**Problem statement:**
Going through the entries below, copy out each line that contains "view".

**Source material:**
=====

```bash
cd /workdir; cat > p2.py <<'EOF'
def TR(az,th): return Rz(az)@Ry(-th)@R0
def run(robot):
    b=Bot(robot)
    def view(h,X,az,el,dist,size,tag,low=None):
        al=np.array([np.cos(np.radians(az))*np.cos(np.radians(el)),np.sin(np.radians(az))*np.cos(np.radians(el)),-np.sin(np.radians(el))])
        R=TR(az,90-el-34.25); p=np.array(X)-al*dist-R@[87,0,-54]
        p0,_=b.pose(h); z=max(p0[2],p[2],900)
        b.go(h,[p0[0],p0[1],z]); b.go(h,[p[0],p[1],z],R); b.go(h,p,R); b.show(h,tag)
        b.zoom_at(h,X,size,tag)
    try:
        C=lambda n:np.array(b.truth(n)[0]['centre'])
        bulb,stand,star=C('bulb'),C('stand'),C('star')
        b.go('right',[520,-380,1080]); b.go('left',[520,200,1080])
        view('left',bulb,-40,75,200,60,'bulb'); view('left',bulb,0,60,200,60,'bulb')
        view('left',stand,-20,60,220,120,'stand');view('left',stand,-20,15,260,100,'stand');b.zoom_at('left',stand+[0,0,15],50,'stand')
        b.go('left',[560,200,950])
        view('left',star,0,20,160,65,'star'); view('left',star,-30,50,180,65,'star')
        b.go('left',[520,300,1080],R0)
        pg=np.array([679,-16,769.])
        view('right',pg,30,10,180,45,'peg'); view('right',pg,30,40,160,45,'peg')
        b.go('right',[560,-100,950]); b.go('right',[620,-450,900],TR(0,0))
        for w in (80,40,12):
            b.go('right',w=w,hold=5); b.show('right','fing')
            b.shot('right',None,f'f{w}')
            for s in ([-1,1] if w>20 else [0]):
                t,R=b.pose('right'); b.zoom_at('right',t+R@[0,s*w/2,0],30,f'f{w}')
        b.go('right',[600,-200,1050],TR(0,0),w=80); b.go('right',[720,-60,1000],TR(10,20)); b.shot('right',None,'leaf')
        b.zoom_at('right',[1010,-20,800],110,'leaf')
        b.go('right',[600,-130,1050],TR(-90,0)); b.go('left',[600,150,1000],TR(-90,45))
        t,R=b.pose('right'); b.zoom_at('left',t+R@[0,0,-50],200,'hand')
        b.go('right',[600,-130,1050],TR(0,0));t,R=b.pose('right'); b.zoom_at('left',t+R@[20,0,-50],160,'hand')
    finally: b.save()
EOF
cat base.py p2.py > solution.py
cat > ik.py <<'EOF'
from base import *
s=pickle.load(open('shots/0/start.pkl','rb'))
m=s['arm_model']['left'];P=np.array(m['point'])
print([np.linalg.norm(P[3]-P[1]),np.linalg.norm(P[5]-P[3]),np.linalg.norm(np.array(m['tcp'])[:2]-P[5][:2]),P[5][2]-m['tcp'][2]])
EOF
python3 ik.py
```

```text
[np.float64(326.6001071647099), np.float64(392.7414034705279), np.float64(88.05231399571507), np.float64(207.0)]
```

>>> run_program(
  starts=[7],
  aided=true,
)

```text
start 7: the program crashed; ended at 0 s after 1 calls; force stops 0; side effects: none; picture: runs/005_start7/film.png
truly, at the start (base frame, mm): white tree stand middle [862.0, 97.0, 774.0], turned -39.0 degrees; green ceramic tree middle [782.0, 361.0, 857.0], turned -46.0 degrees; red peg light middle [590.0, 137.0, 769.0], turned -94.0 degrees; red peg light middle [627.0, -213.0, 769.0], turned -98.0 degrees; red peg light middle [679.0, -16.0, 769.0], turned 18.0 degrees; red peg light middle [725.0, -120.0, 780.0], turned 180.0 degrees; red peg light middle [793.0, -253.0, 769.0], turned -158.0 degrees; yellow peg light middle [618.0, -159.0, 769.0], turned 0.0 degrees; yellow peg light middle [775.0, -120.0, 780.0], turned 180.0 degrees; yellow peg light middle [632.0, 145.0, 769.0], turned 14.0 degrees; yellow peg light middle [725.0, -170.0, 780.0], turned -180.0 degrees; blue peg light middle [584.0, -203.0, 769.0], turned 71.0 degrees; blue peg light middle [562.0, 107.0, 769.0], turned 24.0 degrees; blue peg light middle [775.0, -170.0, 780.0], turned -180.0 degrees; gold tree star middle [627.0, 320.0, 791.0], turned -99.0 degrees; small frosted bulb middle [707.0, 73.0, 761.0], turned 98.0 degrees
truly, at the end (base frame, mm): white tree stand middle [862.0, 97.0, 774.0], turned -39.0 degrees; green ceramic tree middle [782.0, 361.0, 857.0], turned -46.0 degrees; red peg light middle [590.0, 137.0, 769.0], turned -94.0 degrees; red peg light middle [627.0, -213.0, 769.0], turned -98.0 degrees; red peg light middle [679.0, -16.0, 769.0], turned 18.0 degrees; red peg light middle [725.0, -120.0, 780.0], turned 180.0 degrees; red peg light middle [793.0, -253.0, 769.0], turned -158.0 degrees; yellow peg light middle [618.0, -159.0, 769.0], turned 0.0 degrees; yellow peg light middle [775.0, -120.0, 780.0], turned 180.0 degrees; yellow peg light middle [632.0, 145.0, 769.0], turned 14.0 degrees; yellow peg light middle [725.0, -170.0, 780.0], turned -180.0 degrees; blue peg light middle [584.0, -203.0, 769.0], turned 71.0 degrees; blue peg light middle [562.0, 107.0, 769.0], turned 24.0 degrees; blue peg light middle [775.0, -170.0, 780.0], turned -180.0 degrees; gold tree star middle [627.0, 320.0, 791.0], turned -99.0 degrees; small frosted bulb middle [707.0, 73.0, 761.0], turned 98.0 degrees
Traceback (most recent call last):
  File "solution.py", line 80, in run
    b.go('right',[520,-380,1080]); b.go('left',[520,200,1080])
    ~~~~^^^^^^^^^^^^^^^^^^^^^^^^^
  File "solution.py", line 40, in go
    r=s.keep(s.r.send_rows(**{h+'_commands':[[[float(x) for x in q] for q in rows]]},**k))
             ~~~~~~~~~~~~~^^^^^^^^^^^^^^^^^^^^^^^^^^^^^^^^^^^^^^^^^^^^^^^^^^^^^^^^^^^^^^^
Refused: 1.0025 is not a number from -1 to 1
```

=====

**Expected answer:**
    def view(h,X,az,el,dist,size,tag,low=None):
        view('left',bulb,-40,75,200,60,'bulb'); view('left',bulb,0,60,200,60,'bulb')
        view('left',stand,-20,60,220,120,'stand');view('left',stand,-20,15,260,100,'stand');b.zoom_at('left',stand+[0,0,15],50,'stand')
        view('left',star,0,20,160,65,'star'); view('left',star,-30,50,180,65,'star')
        view('right',pg,30,10,180,45,'peg'); view('right',pg,30,40,160,45,'peg')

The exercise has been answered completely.